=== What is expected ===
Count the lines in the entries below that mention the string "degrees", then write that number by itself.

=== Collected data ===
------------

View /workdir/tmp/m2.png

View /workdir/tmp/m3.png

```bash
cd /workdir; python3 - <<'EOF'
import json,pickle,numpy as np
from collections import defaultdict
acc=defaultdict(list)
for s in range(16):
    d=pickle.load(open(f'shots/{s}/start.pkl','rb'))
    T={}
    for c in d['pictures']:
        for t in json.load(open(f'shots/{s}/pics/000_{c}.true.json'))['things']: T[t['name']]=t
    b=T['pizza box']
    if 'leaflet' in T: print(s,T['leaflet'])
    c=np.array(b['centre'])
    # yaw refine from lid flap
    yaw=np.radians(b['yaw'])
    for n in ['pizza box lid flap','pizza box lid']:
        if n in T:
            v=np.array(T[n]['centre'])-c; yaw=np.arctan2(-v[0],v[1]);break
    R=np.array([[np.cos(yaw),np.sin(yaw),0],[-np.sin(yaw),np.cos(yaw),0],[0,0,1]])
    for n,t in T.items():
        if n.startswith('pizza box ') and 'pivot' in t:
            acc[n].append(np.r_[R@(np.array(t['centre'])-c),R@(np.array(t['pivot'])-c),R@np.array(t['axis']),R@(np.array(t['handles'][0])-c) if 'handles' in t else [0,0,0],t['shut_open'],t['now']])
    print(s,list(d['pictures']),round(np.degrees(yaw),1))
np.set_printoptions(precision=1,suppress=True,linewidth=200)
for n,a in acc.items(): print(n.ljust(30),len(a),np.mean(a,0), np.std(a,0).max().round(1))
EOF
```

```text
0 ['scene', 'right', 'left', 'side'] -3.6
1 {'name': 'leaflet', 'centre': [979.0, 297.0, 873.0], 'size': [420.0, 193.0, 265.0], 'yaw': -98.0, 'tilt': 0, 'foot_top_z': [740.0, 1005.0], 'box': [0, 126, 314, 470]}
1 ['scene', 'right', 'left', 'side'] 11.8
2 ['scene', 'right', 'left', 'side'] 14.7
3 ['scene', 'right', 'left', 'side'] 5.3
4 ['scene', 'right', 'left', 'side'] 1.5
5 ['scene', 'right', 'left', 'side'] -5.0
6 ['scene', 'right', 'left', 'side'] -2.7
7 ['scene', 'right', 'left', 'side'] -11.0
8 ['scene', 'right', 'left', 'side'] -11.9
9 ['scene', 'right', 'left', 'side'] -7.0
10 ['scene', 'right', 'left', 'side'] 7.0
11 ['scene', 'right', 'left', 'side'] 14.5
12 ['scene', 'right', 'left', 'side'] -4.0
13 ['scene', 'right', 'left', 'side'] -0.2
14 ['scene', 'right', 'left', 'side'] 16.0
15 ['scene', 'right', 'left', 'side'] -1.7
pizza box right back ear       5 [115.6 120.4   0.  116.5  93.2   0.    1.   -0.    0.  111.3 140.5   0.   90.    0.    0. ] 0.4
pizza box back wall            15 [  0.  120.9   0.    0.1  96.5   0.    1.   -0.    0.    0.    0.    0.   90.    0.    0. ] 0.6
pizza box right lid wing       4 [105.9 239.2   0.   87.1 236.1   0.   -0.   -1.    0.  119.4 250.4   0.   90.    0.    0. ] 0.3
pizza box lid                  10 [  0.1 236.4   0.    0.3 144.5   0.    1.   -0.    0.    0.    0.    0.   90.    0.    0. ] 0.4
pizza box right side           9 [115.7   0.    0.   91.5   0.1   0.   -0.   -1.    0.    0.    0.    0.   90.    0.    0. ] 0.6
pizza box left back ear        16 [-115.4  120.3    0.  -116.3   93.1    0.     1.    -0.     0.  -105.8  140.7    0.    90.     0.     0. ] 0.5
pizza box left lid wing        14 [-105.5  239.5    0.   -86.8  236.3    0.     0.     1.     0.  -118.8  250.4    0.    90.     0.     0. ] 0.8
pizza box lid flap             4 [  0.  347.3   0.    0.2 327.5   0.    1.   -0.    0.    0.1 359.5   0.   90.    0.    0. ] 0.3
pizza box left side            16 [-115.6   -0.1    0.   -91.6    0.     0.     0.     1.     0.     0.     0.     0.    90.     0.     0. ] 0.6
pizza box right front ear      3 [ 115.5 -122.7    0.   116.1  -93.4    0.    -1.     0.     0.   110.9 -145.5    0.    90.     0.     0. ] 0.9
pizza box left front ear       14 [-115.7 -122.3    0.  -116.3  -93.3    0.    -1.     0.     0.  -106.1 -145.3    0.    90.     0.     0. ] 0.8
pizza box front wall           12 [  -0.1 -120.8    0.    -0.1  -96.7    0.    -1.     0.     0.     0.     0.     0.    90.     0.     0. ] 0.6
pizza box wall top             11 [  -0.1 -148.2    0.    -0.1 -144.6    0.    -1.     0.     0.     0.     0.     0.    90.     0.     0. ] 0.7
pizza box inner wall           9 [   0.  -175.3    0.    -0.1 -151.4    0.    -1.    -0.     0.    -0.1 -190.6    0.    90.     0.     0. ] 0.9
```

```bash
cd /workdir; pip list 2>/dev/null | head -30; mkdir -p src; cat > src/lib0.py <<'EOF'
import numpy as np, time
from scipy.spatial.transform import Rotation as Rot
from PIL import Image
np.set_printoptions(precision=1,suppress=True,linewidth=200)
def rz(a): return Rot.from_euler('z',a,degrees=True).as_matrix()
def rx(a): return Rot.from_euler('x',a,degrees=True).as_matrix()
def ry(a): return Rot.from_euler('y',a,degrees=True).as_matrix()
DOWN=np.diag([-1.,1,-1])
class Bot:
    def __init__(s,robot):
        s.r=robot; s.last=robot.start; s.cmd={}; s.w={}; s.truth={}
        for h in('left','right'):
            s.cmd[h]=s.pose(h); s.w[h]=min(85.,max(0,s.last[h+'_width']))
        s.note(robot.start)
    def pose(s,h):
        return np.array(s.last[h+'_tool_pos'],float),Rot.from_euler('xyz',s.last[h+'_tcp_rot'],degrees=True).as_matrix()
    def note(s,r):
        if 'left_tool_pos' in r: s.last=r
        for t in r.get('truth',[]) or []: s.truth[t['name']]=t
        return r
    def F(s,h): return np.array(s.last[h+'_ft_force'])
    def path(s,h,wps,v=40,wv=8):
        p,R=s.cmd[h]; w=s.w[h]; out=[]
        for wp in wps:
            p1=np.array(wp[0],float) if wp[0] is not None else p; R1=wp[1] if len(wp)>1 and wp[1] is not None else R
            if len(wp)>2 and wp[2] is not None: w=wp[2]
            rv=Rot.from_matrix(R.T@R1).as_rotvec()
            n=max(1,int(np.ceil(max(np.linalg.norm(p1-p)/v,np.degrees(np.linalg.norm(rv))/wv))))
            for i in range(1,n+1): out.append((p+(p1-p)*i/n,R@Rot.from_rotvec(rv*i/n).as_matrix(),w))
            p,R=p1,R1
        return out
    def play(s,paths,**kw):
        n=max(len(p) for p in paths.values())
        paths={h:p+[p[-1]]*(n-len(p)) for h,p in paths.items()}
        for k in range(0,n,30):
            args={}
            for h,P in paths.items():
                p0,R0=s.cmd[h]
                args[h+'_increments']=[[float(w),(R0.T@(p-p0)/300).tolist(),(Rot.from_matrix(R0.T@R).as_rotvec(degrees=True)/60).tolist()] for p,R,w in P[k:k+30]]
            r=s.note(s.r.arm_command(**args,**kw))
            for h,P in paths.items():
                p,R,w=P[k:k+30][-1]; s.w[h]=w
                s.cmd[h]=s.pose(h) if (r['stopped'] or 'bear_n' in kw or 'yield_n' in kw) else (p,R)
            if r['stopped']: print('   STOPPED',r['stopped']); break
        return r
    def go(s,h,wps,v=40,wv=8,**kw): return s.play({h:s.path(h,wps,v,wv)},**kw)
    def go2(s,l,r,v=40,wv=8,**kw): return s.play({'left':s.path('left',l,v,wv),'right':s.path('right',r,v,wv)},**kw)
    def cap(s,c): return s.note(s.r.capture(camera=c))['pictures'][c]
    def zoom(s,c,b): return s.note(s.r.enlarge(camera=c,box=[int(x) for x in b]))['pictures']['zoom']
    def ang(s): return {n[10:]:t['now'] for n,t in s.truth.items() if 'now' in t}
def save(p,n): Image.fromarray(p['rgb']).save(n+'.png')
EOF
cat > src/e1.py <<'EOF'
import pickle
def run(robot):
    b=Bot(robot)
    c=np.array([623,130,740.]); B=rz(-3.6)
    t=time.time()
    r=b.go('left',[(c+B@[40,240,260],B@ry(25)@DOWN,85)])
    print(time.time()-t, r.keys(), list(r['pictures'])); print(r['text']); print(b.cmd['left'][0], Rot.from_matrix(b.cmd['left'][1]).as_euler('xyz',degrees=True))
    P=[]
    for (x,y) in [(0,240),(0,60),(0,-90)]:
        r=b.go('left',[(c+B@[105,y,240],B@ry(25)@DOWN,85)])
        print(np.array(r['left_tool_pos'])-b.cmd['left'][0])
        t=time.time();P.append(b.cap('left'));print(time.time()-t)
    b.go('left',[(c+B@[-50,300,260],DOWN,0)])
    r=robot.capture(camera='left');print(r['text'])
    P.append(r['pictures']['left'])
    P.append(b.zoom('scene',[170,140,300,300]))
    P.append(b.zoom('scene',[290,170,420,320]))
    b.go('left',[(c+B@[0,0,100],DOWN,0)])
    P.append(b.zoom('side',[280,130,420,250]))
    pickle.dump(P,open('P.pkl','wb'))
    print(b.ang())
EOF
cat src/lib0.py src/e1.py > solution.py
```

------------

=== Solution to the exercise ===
8